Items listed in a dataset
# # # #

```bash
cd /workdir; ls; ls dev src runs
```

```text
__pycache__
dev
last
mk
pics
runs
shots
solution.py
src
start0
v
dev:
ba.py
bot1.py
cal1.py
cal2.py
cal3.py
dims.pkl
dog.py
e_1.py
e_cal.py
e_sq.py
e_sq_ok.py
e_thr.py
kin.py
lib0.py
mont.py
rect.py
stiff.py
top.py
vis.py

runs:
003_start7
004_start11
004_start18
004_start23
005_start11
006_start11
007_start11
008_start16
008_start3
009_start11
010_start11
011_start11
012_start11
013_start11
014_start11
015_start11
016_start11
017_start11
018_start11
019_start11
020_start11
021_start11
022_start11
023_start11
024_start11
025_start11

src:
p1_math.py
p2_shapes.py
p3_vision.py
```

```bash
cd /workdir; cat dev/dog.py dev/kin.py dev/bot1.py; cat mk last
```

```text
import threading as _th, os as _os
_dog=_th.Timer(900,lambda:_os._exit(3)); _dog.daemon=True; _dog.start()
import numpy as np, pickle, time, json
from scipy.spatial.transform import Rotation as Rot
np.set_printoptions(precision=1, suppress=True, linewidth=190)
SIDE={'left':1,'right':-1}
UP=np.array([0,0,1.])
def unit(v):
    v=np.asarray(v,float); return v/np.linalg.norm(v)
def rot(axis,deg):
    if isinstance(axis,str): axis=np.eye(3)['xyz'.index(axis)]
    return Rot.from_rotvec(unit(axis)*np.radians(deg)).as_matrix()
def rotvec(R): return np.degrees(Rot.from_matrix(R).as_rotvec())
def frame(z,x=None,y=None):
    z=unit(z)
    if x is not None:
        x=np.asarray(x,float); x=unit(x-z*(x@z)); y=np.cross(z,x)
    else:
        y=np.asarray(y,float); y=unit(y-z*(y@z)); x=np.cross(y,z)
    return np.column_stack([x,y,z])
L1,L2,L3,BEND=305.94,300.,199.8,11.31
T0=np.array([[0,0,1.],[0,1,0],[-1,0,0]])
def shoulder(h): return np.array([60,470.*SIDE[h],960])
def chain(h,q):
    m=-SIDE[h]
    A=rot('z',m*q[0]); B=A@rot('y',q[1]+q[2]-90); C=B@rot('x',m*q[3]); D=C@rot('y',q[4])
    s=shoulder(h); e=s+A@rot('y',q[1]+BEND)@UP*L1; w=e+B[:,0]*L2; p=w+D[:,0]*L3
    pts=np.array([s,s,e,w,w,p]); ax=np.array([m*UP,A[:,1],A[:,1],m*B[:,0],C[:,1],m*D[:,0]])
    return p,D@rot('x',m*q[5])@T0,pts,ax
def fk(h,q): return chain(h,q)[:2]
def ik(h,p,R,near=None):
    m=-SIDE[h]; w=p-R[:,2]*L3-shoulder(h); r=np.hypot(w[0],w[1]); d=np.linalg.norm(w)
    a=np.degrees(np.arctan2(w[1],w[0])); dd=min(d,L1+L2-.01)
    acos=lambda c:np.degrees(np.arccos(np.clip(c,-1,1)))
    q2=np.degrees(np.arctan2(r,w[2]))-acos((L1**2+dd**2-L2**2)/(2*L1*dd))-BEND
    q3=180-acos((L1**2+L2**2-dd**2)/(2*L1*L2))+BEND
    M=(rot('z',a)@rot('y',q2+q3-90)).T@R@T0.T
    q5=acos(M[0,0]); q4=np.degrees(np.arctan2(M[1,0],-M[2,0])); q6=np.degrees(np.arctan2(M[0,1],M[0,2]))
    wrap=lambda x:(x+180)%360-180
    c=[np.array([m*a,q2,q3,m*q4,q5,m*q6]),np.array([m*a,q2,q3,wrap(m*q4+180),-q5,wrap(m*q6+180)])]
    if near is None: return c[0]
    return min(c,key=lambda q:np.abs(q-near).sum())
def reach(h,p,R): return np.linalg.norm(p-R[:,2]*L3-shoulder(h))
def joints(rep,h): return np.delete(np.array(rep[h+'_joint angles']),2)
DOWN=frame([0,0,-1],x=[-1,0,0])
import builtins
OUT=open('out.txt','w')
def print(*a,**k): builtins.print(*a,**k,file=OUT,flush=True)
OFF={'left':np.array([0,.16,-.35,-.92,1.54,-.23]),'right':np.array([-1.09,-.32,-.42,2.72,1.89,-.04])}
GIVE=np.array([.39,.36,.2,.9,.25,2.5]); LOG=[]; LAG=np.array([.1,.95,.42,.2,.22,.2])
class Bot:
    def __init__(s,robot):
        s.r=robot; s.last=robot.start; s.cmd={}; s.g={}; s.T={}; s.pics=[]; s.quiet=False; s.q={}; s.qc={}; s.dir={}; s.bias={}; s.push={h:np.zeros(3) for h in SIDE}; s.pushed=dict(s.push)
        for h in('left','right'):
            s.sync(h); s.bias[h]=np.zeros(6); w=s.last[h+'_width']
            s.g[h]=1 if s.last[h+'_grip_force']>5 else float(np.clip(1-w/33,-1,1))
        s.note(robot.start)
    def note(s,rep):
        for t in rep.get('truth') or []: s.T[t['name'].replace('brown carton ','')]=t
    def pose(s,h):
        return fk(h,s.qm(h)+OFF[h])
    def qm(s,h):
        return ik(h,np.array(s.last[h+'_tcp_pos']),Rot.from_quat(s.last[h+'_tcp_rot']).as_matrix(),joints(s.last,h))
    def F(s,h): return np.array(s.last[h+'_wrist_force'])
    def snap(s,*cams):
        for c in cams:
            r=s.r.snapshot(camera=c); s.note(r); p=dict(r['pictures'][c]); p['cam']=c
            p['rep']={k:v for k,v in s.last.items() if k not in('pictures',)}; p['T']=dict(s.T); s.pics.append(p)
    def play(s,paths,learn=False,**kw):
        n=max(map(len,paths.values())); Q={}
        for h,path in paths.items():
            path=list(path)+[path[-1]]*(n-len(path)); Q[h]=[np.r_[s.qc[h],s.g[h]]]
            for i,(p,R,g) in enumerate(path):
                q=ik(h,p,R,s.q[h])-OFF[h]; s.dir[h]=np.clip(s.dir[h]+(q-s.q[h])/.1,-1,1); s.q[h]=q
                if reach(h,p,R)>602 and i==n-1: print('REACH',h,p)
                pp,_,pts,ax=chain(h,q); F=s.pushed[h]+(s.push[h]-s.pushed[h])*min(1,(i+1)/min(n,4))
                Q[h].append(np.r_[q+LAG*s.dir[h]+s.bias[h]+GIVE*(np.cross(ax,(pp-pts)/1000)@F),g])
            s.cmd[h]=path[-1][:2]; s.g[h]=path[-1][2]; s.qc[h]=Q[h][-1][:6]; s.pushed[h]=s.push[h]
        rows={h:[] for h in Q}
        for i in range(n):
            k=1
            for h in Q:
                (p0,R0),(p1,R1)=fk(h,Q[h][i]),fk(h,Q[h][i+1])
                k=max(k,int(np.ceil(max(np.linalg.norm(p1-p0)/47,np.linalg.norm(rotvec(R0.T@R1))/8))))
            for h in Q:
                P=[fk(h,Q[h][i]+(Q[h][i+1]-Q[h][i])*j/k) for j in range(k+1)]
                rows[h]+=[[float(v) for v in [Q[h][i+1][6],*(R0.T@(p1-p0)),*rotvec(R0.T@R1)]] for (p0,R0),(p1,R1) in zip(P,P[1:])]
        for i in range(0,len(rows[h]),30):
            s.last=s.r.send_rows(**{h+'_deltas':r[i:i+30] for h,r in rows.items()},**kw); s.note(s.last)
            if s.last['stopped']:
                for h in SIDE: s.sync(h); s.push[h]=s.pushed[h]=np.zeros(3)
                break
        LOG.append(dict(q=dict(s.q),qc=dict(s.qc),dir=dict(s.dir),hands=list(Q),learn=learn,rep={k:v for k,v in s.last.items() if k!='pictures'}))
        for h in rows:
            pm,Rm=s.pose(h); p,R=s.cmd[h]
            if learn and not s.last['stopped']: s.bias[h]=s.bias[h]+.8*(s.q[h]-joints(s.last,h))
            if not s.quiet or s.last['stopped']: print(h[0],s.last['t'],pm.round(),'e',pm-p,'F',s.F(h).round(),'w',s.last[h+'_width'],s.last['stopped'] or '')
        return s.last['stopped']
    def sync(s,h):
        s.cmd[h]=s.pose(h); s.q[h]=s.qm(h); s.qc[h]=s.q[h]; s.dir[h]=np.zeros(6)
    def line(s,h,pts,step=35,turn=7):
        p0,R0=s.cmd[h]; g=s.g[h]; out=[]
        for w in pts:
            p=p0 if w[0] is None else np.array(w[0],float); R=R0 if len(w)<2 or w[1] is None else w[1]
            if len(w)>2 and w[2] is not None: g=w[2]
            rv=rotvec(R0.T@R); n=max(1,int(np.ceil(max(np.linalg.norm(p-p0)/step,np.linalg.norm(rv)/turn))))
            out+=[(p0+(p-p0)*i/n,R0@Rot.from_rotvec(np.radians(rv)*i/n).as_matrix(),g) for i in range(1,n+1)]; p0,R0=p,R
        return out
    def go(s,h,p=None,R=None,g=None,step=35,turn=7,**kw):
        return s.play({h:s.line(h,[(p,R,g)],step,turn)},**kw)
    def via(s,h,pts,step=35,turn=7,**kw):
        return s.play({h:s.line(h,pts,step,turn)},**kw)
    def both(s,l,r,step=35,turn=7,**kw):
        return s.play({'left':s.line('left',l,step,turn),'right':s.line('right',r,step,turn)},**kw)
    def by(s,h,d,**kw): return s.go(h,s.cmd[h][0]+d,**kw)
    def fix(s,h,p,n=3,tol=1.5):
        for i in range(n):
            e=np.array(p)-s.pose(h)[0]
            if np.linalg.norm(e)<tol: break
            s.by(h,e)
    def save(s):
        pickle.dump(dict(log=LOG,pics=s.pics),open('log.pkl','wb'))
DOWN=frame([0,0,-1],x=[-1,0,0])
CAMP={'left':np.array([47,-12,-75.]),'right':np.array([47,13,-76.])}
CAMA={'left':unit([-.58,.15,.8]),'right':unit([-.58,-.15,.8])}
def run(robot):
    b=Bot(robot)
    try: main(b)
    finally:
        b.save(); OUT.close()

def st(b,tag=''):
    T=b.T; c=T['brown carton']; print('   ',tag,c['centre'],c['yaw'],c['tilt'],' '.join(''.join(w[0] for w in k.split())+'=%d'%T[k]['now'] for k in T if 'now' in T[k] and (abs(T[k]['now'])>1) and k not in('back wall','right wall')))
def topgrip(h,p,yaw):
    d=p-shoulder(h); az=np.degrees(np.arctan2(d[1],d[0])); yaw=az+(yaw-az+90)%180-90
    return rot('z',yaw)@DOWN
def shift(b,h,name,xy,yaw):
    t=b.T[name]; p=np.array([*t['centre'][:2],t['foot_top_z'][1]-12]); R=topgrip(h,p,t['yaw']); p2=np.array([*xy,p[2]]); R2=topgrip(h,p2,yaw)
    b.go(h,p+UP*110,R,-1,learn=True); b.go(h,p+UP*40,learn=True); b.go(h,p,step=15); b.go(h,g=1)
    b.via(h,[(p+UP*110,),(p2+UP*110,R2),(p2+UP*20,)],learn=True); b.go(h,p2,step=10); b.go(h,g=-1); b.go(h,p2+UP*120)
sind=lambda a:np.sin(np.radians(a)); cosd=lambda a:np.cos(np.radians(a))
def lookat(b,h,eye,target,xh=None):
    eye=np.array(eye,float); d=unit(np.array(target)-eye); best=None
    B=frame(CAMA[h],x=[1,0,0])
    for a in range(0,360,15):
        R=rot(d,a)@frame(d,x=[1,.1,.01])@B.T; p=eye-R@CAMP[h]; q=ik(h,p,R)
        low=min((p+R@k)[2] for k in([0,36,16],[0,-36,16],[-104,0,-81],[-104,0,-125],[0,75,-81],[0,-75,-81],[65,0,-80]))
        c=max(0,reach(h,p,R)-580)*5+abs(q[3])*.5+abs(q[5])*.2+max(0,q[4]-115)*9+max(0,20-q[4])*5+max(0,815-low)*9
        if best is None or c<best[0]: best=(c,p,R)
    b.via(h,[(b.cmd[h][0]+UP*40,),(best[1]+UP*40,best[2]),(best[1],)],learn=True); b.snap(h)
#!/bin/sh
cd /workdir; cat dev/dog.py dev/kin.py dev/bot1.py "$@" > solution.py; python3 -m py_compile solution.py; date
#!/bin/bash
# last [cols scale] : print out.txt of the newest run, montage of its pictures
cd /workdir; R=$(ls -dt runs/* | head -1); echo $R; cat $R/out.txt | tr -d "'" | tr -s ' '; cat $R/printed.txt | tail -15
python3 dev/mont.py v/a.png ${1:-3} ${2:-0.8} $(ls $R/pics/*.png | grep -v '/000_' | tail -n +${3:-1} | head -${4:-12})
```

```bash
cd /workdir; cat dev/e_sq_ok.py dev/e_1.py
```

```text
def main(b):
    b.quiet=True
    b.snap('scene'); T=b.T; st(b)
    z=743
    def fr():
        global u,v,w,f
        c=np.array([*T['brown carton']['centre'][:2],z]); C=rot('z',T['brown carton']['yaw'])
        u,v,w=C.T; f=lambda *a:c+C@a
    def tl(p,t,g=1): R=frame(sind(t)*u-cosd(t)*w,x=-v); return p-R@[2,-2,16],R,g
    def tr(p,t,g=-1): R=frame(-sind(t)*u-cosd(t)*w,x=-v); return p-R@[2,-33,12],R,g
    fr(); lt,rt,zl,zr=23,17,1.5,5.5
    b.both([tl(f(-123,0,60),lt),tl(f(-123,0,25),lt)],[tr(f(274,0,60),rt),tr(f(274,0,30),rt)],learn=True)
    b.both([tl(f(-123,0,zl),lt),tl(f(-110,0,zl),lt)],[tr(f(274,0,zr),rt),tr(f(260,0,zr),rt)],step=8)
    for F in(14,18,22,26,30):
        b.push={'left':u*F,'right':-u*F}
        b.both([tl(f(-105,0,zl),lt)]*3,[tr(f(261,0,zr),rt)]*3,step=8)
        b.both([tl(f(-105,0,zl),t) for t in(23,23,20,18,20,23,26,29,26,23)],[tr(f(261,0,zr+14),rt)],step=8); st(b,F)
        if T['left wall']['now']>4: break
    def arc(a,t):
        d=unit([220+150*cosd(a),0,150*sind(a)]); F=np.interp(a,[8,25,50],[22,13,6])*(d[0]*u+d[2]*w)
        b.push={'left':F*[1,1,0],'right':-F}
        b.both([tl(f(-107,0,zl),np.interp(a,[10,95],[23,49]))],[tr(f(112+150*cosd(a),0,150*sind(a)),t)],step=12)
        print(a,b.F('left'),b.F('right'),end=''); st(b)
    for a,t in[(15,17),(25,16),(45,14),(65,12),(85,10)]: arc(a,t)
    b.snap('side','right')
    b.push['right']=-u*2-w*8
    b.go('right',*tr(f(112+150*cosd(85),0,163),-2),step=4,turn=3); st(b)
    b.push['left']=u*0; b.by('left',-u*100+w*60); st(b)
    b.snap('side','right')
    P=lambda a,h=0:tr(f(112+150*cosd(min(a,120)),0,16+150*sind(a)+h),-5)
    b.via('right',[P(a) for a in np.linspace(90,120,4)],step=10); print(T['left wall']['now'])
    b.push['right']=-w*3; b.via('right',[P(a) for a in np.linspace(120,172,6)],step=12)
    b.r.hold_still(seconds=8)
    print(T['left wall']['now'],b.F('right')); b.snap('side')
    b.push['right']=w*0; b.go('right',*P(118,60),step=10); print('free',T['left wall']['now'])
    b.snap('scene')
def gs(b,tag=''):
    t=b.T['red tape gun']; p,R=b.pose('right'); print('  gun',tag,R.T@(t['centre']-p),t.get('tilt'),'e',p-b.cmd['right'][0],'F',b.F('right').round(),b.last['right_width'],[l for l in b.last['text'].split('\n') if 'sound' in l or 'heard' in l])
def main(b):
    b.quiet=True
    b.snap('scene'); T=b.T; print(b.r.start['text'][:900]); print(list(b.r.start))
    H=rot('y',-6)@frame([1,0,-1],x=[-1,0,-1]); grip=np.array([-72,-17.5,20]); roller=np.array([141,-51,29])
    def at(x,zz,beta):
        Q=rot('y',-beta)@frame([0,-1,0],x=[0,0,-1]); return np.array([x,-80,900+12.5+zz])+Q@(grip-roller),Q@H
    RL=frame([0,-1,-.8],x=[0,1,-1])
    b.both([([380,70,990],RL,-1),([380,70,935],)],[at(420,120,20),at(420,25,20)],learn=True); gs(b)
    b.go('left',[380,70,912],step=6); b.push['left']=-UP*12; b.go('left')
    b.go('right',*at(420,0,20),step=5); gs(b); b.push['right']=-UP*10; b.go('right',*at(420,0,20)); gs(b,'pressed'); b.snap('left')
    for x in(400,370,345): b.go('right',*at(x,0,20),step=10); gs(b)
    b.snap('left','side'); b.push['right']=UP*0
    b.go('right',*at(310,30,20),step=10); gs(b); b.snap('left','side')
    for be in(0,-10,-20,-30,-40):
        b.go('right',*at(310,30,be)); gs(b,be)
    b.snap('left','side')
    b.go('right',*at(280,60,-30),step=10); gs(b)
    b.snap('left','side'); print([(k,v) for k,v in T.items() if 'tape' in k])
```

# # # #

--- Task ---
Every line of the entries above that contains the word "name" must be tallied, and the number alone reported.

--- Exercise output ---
3